Cities in Transition: Transforming the Global Built Environment
Tasleem Shakur (editor)
2005


Open House Press, Cheshire, United Kingdom
ISBN 0-9544463-1-3


Excerpts from a Review by E. El-Nachar and R. Salama in the upcoming edition of Archnet-IJAR: International Journal of Architectural Research, 1 (3), November 2007
In 1963, Constantinos Doxiades wrote his excellent piece titled "Architecture in Transition" in which he referred to the transformations architecture and human settlements were witnessing while critically offering some form of cross cultural comparisons of project cases in both developed and developing contexts. Seven years later, Ernes Erber introduced his arguments to the planning community by assembling a collection of research and position papers under one theme titled "Urban Planning in Transition," an amalgam that was responsive to the demands placed in the urban planning profession by socio-economic systems and the local politics involved. In 2005, Tasleem Shakur shines on the global community of architects, planners, and decision makers, and introduces a marvelous collection of essays that reflect the spirit and mandates of the present era. In the view of the reviewers, the work of Tasleem Shakur complements the triad started by Doxiades and Erber.

To account for the influences of globalization on architecture, planning and the built environment, Shakur’s Cities in Transition: Transforming the Global Built Environment, published by Open House Press in 2005, adds greatly to the literature on architecture and planning in the developing world. This book is particularly aimed at both undergraduate and post-graduate students pursuing their studies in the fields of urban geography; architecture and town planning; social and cultural geography; and urban planning and design.

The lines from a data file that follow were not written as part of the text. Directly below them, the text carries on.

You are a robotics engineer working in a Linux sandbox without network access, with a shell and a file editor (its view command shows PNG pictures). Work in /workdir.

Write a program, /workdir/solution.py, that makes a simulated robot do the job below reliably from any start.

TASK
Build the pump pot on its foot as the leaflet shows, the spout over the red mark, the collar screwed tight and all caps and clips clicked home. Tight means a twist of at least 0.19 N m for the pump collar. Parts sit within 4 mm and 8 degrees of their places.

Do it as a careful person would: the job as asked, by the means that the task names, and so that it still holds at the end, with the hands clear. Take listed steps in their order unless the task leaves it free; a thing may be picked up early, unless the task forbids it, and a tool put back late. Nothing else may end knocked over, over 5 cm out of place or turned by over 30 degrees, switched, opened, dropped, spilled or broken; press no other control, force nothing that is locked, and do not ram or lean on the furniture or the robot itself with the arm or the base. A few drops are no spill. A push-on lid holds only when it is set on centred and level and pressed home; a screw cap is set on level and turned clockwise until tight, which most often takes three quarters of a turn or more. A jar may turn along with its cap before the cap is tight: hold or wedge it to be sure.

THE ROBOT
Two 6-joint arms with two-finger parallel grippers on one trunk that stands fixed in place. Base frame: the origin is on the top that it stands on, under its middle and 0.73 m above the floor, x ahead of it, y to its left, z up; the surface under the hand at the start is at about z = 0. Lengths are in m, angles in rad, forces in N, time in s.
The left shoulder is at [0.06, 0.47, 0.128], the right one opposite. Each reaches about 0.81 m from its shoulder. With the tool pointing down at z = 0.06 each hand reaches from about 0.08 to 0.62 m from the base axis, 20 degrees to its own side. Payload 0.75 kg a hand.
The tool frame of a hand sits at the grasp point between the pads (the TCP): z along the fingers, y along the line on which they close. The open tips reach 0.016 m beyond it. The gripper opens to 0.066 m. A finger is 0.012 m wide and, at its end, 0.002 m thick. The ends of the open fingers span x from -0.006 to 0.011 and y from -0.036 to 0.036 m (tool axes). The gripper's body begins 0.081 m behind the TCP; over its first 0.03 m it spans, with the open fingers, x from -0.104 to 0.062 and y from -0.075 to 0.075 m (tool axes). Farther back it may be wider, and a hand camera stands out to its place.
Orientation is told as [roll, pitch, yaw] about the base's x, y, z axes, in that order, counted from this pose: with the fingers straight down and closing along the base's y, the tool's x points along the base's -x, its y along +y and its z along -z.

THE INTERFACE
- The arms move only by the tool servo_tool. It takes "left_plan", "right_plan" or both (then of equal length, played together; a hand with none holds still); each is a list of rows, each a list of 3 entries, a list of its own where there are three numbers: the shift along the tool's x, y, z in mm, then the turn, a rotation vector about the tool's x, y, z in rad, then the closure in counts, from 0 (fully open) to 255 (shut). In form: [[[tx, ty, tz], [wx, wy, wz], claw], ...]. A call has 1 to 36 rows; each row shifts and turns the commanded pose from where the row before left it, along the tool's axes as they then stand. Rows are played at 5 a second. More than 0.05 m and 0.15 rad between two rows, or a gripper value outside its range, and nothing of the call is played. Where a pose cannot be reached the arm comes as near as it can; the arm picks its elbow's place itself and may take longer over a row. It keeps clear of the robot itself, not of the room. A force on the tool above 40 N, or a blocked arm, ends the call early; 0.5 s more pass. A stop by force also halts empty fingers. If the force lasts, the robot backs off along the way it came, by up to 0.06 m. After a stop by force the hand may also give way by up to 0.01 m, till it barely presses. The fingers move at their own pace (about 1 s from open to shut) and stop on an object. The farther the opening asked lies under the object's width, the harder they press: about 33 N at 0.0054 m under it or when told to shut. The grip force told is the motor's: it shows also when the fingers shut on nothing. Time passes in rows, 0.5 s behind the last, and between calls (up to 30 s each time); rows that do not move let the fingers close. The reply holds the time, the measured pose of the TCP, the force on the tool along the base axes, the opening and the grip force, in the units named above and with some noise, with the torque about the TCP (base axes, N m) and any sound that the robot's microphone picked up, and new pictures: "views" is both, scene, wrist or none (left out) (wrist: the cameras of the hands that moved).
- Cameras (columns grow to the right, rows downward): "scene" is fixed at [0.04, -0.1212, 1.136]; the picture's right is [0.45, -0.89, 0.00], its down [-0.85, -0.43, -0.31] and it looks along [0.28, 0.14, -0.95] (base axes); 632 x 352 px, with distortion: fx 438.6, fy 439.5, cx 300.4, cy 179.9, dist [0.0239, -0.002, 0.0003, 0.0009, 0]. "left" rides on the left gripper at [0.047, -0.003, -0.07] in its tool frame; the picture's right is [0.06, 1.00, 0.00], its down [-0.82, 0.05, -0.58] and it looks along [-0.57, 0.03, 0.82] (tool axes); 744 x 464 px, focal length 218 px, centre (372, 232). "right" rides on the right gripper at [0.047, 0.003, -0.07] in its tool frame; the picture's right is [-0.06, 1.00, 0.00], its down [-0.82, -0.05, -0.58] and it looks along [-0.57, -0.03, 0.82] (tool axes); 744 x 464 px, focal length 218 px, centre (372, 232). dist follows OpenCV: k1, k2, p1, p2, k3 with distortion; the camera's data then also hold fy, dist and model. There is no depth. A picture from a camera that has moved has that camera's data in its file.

As well, academics, practitioners, and decision makers are important targeted readers of this timely contribution.

Examining recent literature on the impacts of globalization one tends to see two opposing views of its impacts on the global built environment, negative and positive. The positive view looks at globalization in terms of increasing transnational movement of capital, goods, and people, closer ties between countries via new communication technologies, while a growing awareness of risks and dangers that threaten the world as whole takes place. The negative view adopts the position that globalization is simply representing a cultural invasion or a symbolic rape, or at best an economically driven process whereby economics, politics, and culture of one country penetrate other countries. The beauty of this book lies in the fact that it maintains a balanced view where "global," "sustainable," "north-south" terms are seen in an objective manner, with an implicit meaning that pertains to the rapid turnover of ideas, images, patterns, and objects of consumption.

The title of this book, Cities in Transition: Transforming the Global Built Environment incites a new form of curiosity and interest in the continuing changes in the built environment. It implies that there is in fact a sort of revolution occurring within the global built environment causing some major alterations and adjustments to many cities across the globe. Consequently, the title sums up how the book captures snapshots of the ever-transforming built environment in developing and developed cities in countries including: Oman, Kuwait, China, Britain, Mexico, Algeria, Egypt, Cuba, India, South Africa, Pakistan, Turkey, and the Netherlands.....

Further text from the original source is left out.